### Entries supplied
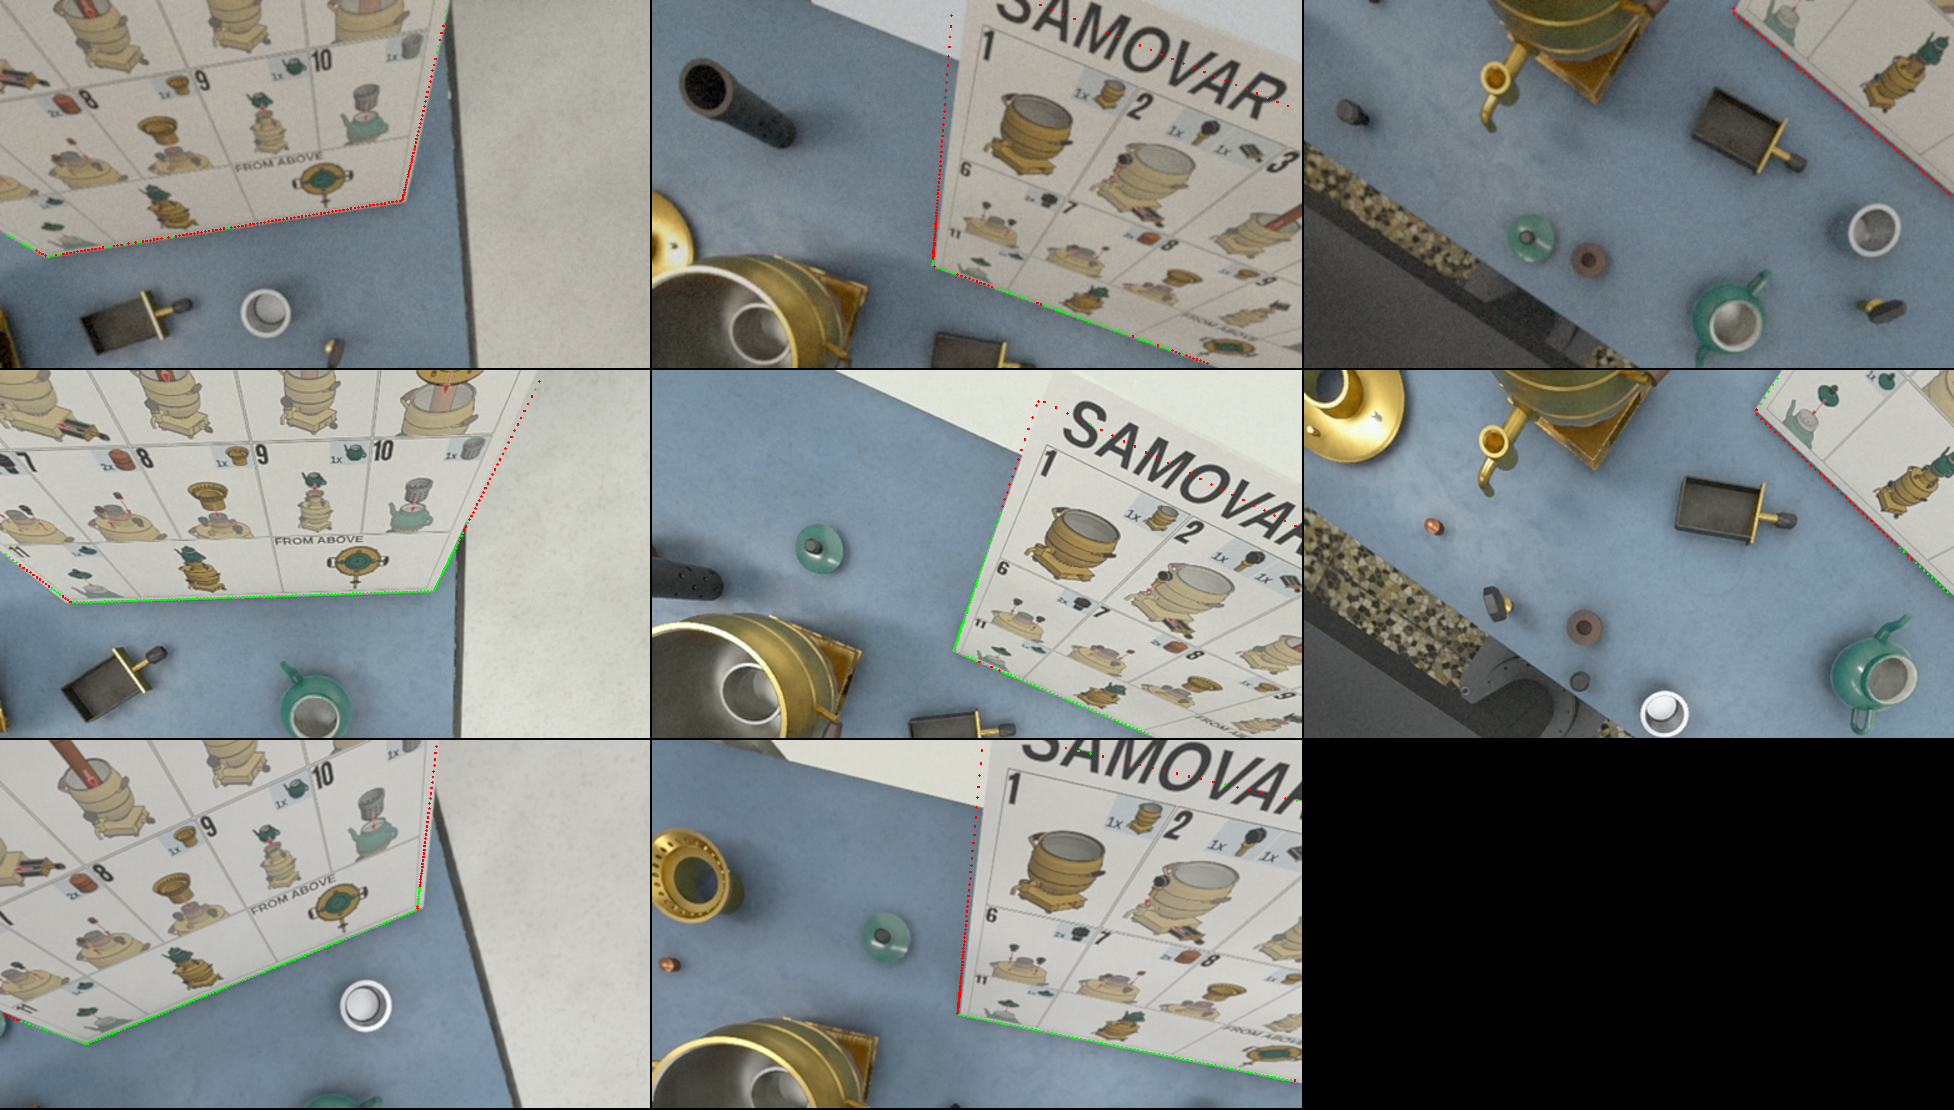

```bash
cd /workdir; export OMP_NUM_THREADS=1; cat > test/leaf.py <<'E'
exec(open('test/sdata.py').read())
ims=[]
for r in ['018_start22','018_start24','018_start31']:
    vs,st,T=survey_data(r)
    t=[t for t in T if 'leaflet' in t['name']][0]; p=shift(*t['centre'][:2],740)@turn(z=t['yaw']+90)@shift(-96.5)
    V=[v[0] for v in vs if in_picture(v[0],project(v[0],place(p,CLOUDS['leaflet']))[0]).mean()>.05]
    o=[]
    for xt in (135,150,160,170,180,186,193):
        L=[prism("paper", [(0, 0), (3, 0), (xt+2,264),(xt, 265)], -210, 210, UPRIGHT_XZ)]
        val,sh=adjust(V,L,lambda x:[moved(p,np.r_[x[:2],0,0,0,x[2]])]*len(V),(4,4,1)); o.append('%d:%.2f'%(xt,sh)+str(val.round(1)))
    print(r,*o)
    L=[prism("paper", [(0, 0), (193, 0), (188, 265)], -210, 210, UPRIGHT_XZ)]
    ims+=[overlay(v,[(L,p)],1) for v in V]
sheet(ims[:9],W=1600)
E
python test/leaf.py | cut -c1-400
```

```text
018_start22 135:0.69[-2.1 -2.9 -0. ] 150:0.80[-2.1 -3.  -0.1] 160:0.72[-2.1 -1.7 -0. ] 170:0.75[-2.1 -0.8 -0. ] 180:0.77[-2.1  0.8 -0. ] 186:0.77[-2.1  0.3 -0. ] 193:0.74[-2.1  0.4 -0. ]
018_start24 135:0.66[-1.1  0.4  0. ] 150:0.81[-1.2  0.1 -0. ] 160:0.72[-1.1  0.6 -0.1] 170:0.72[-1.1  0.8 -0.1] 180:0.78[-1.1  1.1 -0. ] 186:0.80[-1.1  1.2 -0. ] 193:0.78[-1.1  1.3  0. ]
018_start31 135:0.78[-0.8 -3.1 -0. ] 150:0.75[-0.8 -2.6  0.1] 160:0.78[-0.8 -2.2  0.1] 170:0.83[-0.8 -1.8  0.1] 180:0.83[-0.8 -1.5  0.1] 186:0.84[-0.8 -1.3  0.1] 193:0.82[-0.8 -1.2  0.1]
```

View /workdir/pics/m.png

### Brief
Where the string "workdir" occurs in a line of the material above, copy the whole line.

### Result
cd /workdir; export OMP_NUM_THREADS=1; cat > test/leaf.py <<'E'
View /workdir/pics/m.png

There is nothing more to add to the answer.